For whereas among the many praises of Bacchus they reckon this the chief, that he washes away cares, and that too in an instant, do but sleep off his weak spirits, and they come on again, as we say, on horseback. But how much larger and more present is the benefit you receive by me, since, as it were with a perpetual drunkenness I fill your minds with mirth, fancies, and jollities, and that too without any trouble? Nor is there any man living whom I let be without it; whereas the gifts of the gods are scrambled, some to one and some to another. The sprightly delicious wine that drives away cares and leaves such a flavor behind it grows not everywhere. Beauty, the gift of Venus, happens to few; and to fewer gives Mercury eloquence. Hercules makes not everyone rich. Homer's Jupiter bestows not empire on all men. Mars oftentimes favors neither side. Many return sad from Apollo's oracle. Phoebus sometimes shoots a plague among us. Neptune drowns more than he saves: to say nothing of those mischievous gods, Plutoes, Ates, punishments, favors, and the like, not gods but executioners. I am that only Folly that so readily and indifferently bestows my benefits on all.
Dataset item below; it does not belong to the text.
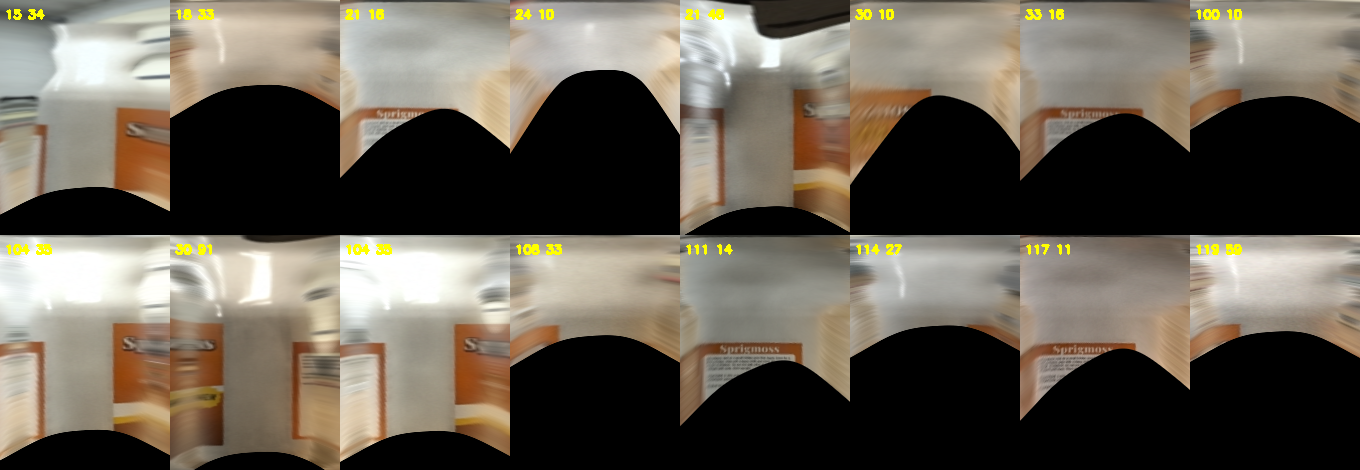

Nor do I look to be entreated, or am I subject to take pet, and require an expiatory sacrifice if some ceremony be omitted. Nor do I beat heaven and earth together if, when the rest of the gods are invited, I am passed by or not admitted to the stream of their sacrifices. For the rest of the gods are so curious in this point that such an omission may chance to spoil a man's business; and therefore one has as good even let them alone as worship them: just like some men, who are so hard to please, and withall so ready to do mischief, that 'tis better be a stranger than have any familiarity with them.

But no man, you'll say, ever sacrificed to Folly or built me a temple. And troth, as I said before, I cannot but wonder at the ingratitude; yet because I am easily to be entreated, I take this also in good part, though truly I can scarce request it. For why should I require incense, wafers, a goat, or sow when all men pay me that worship everywhere which is so much approved even by our very divines? Unless perhaps I should envy Diana that her sacrifices are mingled with human blood. Then do I conceive myself most religiously worshiped when everywhere, as 'tis generally done, men embrace me in their minds, express me in their manners, and represent me in their lives, which worship of the saints is not so ordinary among Christians. How many are there that burn candles to the Virgin Mother, and that too at noonday when there's no need of them! But how few are there that study to imitate her in pureness of life, humility and love of heavenly things, which is the true worship and most acceptable to heaven! Besides why should I desire a temple when the whole world is my temple, and I'm deceived or 'tis a goodly one? Nor can I want priests but in a land where there are no men. Nor am I yet so foolish as to require statues or painted images, which do often obstruct my worship, since among the stupid and gross multitude those figures are worshiped for the saints themselves. And so it would fare with me, as it does with them that are turned out of doors by their substitutes. No, I have statues enough, and as many as there are men, everyone bearing my lively resemblance in his face, how unwilling so ever he be to the contrary. And therefore there is no reason why I should envy the rest of the gods if in particular places they have their particular worship, and that too on set days—as Phoebus at Rhodes; at Cyprus, Venus; at Argos, Juno; at Athens, Minerva; in Olympus, Jupiter; at Tarentum, Neptune; and near the Hellespont, Priapus—as long as the world in general performs me every day much better sacrifices.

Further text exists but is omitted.